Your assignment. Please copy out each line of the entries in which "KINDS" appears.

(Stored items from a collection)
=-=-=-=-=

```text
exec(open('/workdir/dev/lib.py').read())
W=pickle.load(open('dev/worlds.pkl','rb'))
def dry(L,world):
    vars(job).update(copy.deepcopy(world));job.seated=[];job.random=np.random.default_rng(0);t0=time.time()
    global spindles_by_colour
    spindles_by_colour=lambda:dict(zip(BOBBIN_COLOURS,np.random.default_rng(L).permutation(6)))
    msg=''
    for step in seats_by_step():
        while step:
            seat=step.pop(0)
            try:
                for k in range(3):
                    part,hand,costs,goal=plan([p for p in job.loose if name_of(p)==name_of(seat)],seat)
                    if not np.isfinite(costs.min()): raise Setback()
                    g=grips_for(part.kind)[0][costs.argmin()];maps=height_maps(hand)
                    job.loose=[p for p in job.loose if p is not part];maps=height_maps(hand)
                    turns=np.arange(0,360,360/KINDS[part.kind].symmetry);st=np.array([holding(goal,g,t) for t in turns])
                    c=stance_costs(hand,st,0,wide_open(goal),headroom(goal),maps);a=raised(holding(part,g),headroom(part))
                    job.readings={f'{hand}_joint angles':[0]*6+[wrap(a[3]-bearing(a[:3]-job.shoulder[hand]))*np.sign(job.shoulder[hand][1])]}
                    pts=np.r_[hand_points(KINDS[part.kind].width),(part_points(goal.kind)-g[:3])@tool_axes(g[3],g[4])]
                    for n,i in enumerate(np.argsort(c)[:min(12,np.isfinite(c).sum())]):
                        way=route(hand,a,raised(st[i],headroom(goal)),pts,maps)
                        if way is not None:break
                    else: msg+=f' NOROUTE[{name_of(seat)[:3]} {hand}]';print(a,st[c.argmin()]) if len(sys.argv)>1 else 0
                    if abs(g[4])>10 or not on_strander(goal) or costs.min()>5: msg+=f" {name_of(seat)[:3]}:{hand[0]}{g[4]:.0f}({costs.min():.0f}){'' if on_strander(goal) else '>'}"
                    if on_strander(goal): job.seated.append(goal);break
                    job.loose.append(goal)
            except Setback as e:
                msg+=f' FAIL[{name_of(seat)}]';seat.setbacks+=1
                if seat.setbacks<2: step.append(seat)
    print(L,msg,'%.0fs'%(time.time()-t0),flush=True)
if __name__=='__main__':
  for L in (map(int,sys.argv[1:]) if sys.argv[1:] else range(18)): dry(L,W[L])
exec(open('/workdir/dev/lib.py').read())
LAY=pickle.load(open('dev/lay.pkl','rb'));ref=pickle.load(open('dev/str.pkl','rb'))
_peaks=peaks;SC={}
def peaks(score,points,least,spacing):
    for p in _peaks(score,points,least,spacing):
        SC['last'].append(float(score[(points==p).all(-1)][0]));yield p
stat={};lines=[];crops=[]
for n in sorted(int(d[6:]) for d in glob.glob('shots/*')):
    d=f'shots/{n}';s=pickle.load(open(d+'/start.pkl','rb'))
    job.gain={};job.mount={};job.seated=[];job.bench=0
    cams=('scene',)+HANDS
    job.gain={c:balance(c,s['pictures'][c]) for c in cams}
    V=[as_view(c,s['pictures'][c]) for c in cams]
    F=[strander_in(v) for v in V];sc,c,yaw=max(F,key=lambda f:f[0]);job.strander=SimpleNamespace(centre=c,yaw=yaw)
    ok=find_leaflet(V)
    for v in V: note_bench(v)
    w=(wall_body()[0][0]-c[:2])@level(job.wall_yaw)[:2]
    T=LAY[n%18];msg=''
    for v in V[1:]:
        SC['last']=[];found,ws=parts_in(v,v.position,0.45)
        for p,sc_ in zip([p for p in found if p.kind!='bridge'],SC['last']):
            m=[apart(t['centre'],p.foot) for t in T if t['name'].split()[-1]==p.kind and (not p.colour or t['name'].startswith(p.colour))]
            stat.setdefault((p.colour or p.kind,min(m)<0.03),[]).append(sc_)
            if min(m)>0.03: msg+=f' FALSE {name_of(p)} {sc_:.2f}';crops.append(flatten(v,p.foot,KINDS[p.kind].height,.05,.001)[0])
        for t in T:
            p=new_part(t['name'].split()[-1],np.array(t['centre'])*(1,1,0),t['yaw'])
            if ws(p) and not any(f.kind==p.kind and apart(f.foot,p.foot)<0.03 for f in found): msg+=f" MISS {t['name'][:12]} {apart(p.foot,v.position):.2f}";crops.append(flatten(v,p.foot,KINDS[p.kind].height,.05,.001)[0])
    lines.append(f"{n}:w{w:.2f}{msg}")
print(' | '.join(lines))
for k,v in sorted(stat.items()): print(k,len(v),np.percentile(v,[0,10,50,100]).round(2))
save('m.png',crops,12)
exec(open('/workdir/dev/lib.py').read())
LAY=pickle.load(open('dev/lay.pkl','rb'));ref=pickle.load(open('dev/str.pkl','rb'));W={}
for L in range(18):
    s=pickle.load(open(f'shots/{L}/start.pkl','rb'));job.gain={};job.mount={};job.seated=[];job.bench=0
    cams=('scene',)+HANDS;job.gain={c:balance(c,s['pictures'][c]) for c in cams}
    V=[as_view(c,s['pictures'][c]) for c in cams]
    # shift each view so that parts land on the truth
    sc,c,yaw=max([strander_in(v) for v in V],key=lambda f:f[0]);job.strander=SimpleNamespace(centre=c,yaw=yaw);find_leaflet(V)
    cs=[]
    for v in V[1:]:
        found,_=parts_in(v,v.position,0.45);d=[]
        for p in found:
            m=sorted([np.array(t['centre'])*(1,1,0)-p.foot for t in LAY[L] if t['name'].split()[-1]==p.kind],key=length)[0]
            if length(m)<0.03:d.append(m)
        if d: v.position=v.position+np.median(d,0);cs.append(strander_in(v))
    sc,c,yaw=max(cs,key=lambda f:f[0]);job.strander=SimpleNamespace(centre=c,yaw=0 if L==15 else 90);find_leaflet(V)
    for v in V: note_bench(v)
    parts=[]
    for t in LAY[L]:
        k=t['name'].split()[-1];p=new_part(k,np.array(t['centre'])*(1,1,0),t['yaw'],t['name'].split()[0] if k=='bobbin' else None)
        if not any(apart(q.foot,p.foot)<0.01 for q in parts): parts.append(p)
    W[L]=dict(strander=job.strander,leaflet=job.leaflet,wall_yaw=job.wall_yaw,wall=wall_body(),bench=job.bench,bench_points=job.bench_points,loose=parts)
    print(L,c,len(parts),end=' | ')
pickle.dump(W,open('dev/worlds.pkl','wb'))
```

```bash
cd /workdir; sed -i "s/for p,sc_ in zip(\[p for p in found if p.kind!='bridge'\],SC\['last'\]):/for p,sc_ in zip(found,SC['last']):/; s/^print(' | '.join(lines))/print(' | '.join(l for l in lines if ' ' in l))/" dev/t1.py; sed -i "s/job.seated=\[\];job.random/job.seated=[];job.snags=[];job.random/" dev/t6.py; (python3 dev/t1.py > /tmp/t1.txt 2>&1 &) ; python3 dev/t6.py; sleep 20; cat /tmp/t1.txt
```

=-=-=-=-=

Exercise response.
                    turns=np.arange(0,360,360/KINDS[part.kind].symmetry);st=np.array([holding(goal,g,t) for t in turns])
                    pts=np.r_[hand_points(KINDS[part.kind].width),(part_points(goal.kind)-g[:3])@tool_axes(g[3],g[4])]
            if min(m)>0.03: msg+=f' FALSE {name_of(p)} {sc_:.2f}';crops.append(flatten(v,p.foot,KINDS[p.kind].height,.05,.001)[0])
            if ws(p) and not any(f.kind==p.kind and apart(f.foot,p.foot)<0.03 for f in found): msg+=f" MISS {t['name'][:12]} {apart(p.foot,v.position):.2f}";crops.append(flatten(v,p.foot,KINDS[p.kind].height,.05,.001)[0])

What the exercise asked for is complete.